Uma das marcas de sua literatura é o uso da epifania, que acontece nos momentos em que alguma das personagens – que costumam ser do sexo feminino – enfrentam uma revelação ou uma tomada de consciência diante de um fato do cotidiano.

Por outro lado, Clarice viveu uma vida discreta e tinha uma personalidade enigmática. Justamente pelo vazio de informações, se tornou uma espécie de lenda brasileira, posto que segue atual mesmo já havendo uma série de biografias da escritora.

Infância, adolescência e faculdade de direito

Clarice Lispector nasceu em 10 de novembro de 1920 na aldeia de Chechelnyk, na Ucrânia.
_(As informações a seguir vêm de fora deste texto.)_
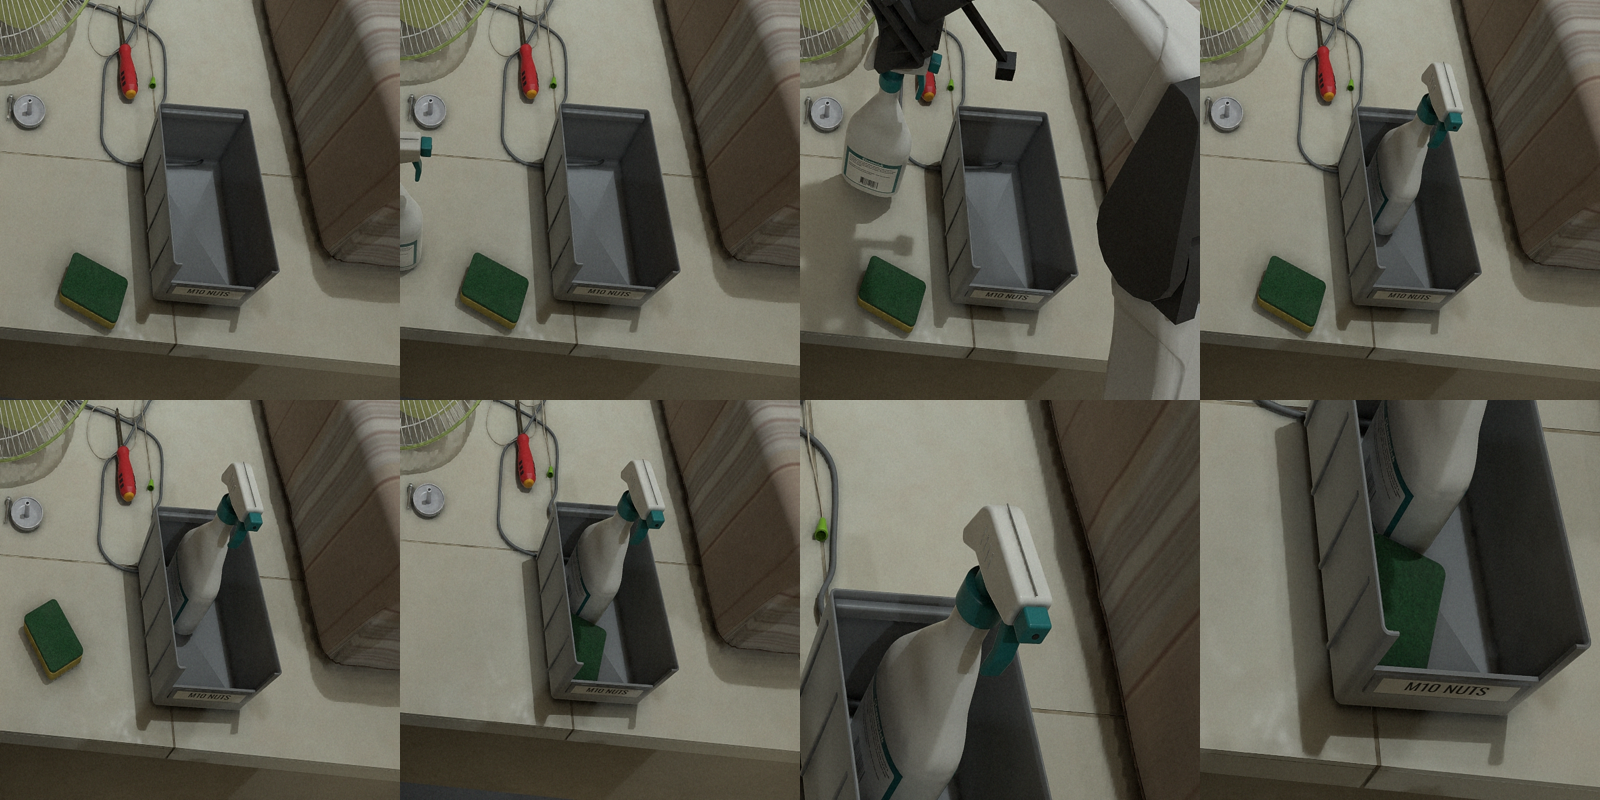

Registrada como Chaya Pinkhasovna Lispector, a escritora só passou a se chamar Clarice aos 2 anos de idade, quando chegou ao Brasil junto com a família e todos os nomes russos foram substituídos por brasileiros.

De origem judaica, seu nascimento aconteceu enquanto sua família – pai, mãe e irmãs – se preparando para fugir do país onde estavam devido à violência e a constante perseguição antissemita. Foi apenas em 1922 que os Lispectors conseguiram passaportes válidos para o Brasil e mudaram-se para Maceió.

Em busca de uma condição de vida melhor, no ano de 1925, a família se mudou de Alagoas para Recife. Lá, aos 7 anos de idade, Clarice aprendeu a ler e a escrever e, não muito tempo depois, já havia escrito alguns contos – incluindo o que teria sido rejeitado pelo jornal.

Em 1930, quando tinha 9 anos, a mãe da escritora falecera em decorrência da sífilis que havia contraído depois de ter sido estuprada por um grupo de soldados russos. Em homenagem à falecida mãe, Clarice compôs sua primeira peça para piano.

Há quem diga que, de alguma forma, a escritora sempre se sentiu culpada por não conseguir ajudar a mãe, mas que foi justamente esse sentimento de culpa que marcou sua vida e sua criatividade como escritora.

Por volta dos 12 anos, quando cursava o quarto ano do ginásio, a família toda mudou-se para o Rio de Janeiro, na Barra da Tijuca. Graças a seu pai, Pedro Lispector, que sempre quis proporcionar o melhor às filhas, Clarice foi muito além nos estudos, mais do que era habitual mesmo para as meninas mais ricas da cidade.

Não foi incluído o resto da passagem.